このif節(朱字)は《名詞節》で「~かどうか」の意味である。
また、太字で示した "when asked" は《接続詞+分詞構文》の形で、「尋ねられたときに」。
if節内は《形式主語のit》の構文で、真主語は "to stage the Games during a pandemic" である。
というわけで、この部分全体で「BBC Sportによって、パンデミックの最中にオリンピックを開催することは適切であるかどうかと尋ねられたときに」の意味になる。
そのあと、下線で示した "the 23-year-old" は大坂さんのこと。日本語の報道記事なら「大坂選手は」と「同選手は」の2種類の表現が記事中に何度出てきてもおかしくないが、英語の報道記事では同じ表現やシンプルすぎる代名詞(この場合はshe)が繰り返し出てきてたどたどしく見えるのを避けるため、こういった言い換えが頻繁に用いられる。その言い換えによって、記事を書いた記者や記事を掲載した報道機関が読者に伝えたい情報を伝えるというテクニックでもあり、これは報道記事を読み慣れていないとなかなか難しいかもしれない。一般的な説明文や学術論文、また普段の友人や家族との会話などでは、この手の言い換えが報道記事ほど頻繁に行われることはない。「ニュースの英語はハードルが高い」と言われるのの一因がこの《言い換え》だ。
また、この文全体の論理構造にも注目しておこう。

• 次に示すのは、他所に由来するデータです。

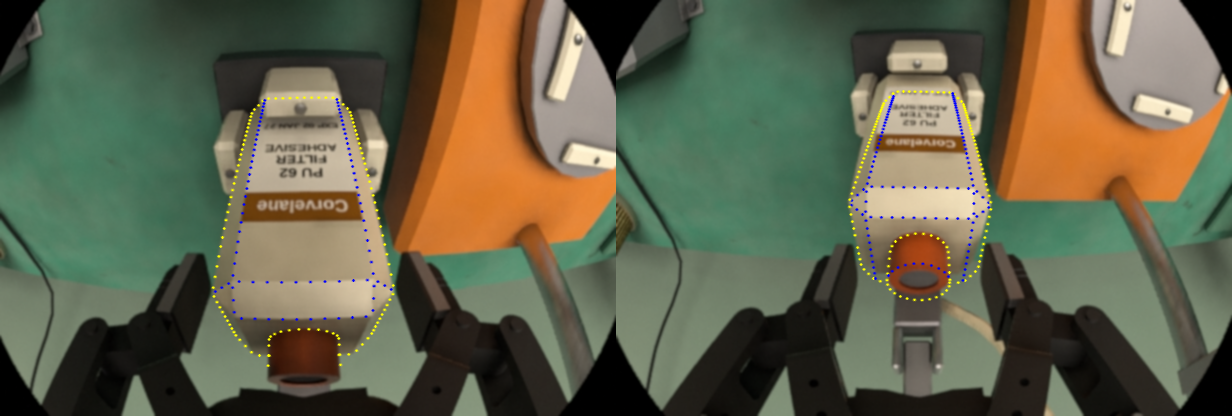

上で見たパラグラフの前には「私はアスリートですから、やはり最初に思うのは、五輪には出場したいなあということです」という大坂さんの発言がある。それを受けて "But" で始めて「ひとりの人間として (as a human)」の考えを述べている。それが、「パンデミックが収束していない状態で、人々が病気になっていたり不安を抱いていたりするときに、五輪をやるのがよいのかどうか」という内容のものだ。
この《A, but B》の論理構造で重要なのは、話し手が伝えたいのは《A》ではなく《B》である、という点だ。
これは日本語でも同じで、《AだがB》と言えば《B》のほうが本題である。
例えば「お腹が空いているが、カレーは食べたくない」と言う人を、「お昼だから」といってカレー屋に連れていけば、嫌がらせをしているのかと思われてしまうだろう。この場合はラーメン屋なりそば屋なり、何かカレー以外のものを食べさせてくれるところに連れていくのが常識的なふるまいである。
このBBC記事には、大坂選手のインタビュー部分のあとに、錦織圭選手の記者会見での発言が紹介され、またそれとは別に、セリーナ・ウィリアムズ選手が、主に幼い子供と離れたくないという理由で(それだけでなく「本来なら去年行われていたものだからそんなに意識してないし、しかもパンデミックだし」という理由もあるそうだが)東京五輪参加に消極的な見解を示しているということも書かれている。